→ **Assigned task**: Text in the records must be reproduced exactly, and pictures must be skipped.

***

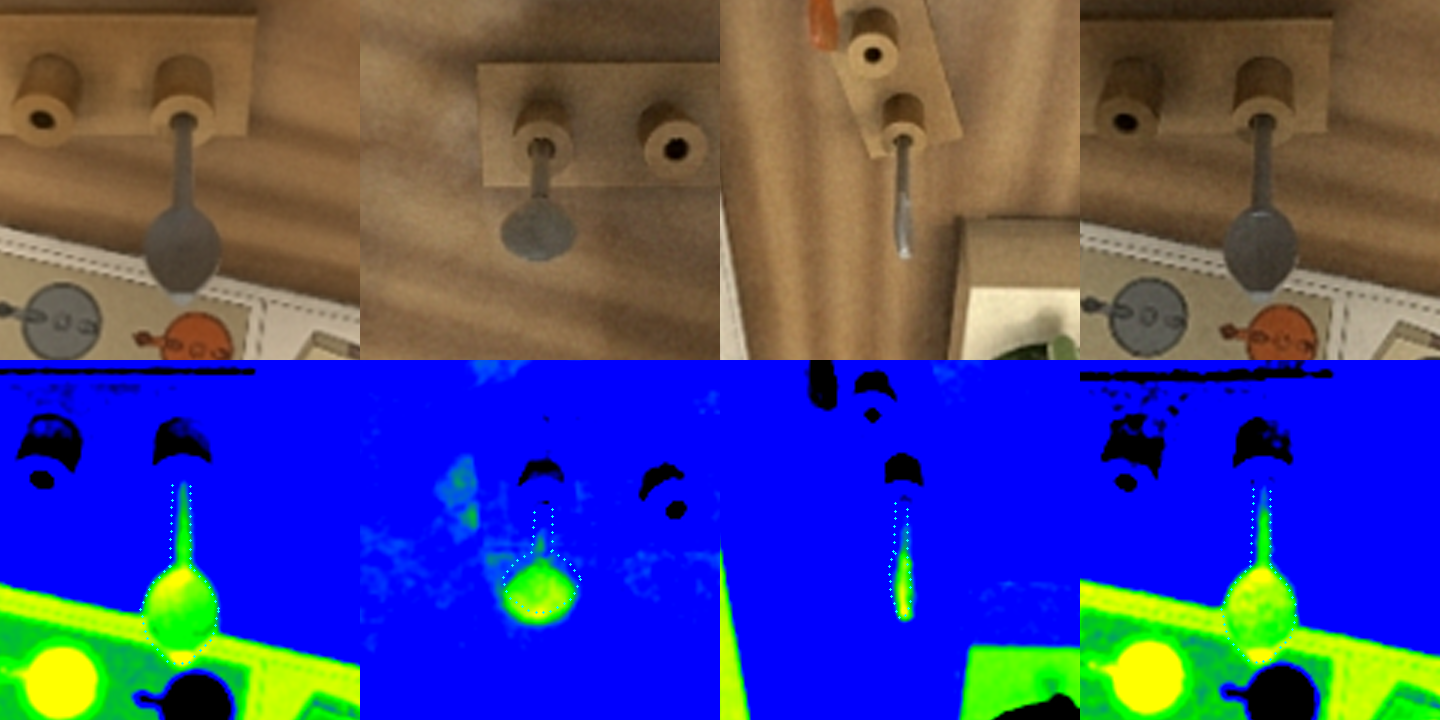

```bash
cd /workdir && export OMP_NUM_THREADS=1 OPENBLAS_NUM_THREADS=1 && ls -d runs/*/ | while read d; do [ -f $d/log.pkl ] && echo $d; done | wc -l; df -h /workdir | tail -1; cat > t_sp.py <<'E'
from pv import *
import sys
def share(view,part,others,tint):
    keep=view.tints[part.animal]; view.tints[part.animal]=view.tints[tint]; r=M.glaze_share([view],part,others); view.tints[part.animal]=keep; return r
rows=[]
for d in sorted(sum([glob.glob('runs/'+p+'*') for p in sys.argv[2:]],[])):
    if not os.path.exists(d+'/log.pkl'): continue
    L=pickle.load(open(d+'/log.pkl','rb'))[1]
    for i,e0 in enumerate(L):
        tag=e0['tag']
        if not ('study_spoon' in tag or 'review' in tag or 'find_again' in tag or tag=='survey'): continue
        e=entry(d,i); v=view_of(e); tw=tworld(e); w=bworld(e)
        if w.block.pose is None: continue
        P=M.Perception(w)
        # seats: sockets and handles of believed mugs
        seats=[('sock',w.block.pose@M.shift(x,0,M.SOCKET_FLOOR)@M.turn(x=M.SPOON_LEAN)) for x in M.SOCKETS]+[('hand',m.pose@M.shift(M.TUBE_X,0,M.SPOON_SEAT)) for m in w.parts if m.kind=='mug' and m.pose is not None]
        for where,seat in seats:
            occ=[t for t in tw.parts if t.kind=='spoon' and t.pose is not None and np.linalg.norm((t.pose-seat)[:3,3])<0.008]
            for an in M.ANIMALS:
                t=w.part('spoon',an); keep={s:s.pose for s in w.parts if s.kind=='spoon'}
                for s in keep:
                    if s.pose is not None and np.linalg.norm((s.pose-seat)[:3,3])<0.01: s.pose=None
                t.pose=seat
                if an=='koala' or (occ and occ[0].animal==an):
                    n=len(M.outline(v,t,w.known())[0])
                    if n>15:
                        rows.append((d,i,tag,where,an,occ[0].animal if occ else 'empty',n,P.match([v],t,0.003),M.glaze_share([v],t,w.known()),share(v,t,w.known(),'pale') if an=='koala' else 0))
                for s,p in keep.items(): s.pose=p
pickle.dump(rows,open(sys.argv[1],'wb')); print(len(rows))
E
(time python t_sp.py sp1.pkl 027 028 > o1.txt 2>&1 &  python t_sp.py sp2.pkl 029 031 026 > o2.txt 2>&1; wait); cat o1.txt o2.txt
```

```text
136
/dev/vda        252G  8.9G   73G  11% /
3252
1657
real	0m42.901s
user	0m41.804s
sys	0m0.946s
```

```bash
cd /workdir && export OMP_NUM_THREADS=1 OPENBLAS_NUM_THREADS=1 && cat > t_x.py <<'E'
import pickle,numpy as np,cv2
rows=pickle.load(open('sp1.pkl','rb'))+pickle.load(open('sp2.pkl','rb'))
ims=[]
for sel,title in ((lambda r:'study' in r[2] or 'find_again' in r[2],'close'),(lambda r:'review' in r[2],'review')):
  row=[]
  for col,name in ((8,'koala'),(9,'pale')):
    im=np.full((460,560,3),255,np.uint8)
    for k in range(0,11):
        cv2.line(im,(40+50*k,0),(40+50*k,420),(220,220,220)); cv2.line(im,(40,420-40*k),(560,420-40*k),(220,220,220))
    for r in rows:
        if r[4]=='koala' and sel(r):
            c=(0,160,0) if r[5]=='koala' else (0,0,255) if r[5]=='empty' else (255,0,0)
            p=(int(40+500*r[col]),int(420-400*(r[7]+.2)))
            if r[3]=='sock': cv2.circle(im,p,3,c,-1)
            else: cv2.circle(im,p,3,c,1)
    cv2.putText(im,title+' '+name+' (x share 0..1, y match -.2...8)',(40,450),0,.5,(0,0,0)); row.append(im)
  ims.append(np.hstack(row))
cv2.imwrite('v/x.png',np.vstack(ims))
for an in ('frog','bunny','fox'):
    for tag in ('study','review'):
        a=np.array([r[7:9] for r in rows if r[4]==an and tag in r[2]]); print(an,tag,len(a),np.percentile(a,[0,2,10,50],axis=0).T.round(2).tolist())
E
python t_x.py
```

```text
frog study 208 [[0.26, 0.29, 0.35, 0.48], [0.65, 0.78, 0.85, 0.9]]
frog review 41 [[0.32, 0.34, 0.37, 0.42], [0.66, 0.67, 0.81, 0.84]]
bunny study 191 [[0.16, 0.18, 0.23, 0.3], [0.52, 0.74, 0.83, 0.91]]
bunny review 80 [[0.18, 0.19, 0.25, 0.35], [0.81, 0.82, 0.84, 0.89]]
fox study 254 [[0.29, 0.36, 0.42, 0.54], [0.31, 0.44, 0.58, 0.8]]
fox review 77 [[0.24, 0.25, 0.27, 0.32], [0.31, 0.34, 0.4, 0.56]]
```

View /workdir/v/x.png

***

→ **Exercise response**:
```bash
cd /workdir && export OMP_NUM_THREADS=1 OPENBLAS_NUM_THREADS=1 && ls -d runs/*/ | while read d; do [ -f $d/log.pkl ] && echo $d; done | wc -l; df -h /workdir | tail -1; cat > t_sp.py <<'E'
from pv import *
import sys
def share(view,part,others,tint):
    keep=view.tints[part.animal]; view.tints[part.animal]=view.tints[tint]; r=M.glaze_share([view],part,others); view.tints[part.animal]=keep; return r
rows=[]
for d in sorted(sum([glob.glob('runs/'+p+'*') for p in sys.argv[2:]],[])):
    if not os.path.exists(d+'/log.pkl'): continue
    L=pickle.load(open(d+'/log.pkl','rb'))[1]
    for i,e0 in enumerate(L):
        tag=e0['tag']
        if not ('study_spoon' in tag or 'review' in tag or 'find_again' in tag or tag=='survey'): continue
        e=entry(d,i); v=view_of(e); tw=tworld(e); w=bworld(e)
        if w.block.pose is None: continue
        P=M.Perception(w)
        # seats: sockets and handles of believed mugs
        seats=[('sock',w.block.pose@M.shift(x,0,M.SOCKET_FLOOR)@M.turn(x=M.SPOON_LEAN)) for x in M.SOCKETS]+[('hand',m.pose@M.shift(M.TUBE_X,0,M.SPOON_SEAT)) for m in w.parts if m.kind=='mug' and m.pose is not None]
        for where,seat in seats:
            occ=[t for t in tw.parts if t.kind=='spoon' and t.pose is not None and np.linalg.norm((t.pose-seat)[:3,3])<0.008]
            for an in M.ANIMALS:
                t=w.part('spoon',an); keep={s:s.pose for s in w.parts if s.kind=='spoon'}
                for s in keep:
                    if s.pose is not None and np.linalg.norm((s.pose-seat)[:3,3])<0.01: s.pose=None
                t.pose=seat
                if an=='koala' or (occ and occ[0].animal==an):
                    n=len(M.outline(v,t,w.known())[0])
                    if n>15:
                        rows.append((d,i,tag,where,an,occ[0].animal if occ else 'empty',n,P.match([v],t,0.003),M.glaze_share([v],t,w.known()),share(v,t,w.known(),'pale') if an=='koala' else 0))
                for s,p in keep.items(): s.pose=p
pickle.dump(rows,open(sys.argv[1],'wb')); print(len(rows))
E
(time python t_sp.py sp1.pkl 027 028 > o1.txt 2>&1 &  python t_sp.py sp2.pkl 029 031 026 > o2.txt 2>&1; wait); cat o1.txt o2.txt
```

```text
136
/dev/vda        252G  8.9G   73G  11% /
3252
1657
real	0m42.901s
user	0m41.804s
sys	0m0.946s
```

```bash
cd /workdir && export OMP_NUM_THREADS=1 OPENBLAS_NUM_THREADS=1 && cat > t_x.py <<'E'
import pickle,numpy as np,cv2
rows=pickle.load(open('sp1.pkl','rb'))+pickle.load(open('sp2.pkl','rb'))
ims=[]
for sel,title in ((lambda r:'study' in r[2] or 'find_again' in r[2],'close'),(lambda r:'review' in r[2],'review')):
  row=[]
  for col,name in ((8,'koala'),(9,'pale')):
    im=np.full((460,560,3),255,np.uint8)
    for k in range(0,11):
        cv2.line(im,(40+50*k,0),(40+50*k,420),(220,220,220)); cv2.line(im,(40,420-40*k),(560,420-40*k),(220,220,220))
    for r in rows:
        if r[4]=='koala' and sel(r):
            c=(0,160,0) if r[5]=='koala' else (0,0,255) if r[5]=='empty' else (255,0,0)
            p=(int(40+500*r[col]),int(420-400*(r[7]+.2)))
            if r[3]=='sock': cv2.circle(im,p,3,c,-1)
            else: cv2.circle(im,p,3,c,1)
    cv2.putText(im,title+' '+name+' (x share 0..1, y match -.2...8)',(40,450),0,.5,(0,0,0)); row.append(im)
  ims.append(np.hstack(row))
cv2.imwrite('v/x.png',np.vstack(ims))
for an in ('frog','bunny','fox'):
    for tag in ('study','review'):
        a=np.array([r[7:9] for r in rows if r[4]==an and tag in r[2]]); print(an,tag,len(a),np.percentile(a,[0,2,10,50],axis=0).T.round(2).tolist())
E
python t_x.py
```

```text
frog study 208 [[0.26, 0.29, 0.35, 0.48], [0.65, 0.78, 0.85, 0.9]]
frog review 41 [[0.32, 0.34, 0.37, 0.42], [0.66, 0.67, 0.81, 0.84]]
bunny study 191 [[0.16, 0.18, 0.23, 0.3], [0.52, 0.74, 0.83, 0.91]]
bunny review 80 [[0.18, 0.19, 0.25, 0.35], [0.81, 0.82, 0.84, 0.89]]
fox study 254 [[0.29, 0.36, 0.42, 0.54], [0.31, 0.44, 0.58, 0.8]]
fox review 77 [[0.24, 0.25, 0.27, 0.32], [0.31, 0.34, 0.4, 0.56]]
```

View /workdir/v/x.png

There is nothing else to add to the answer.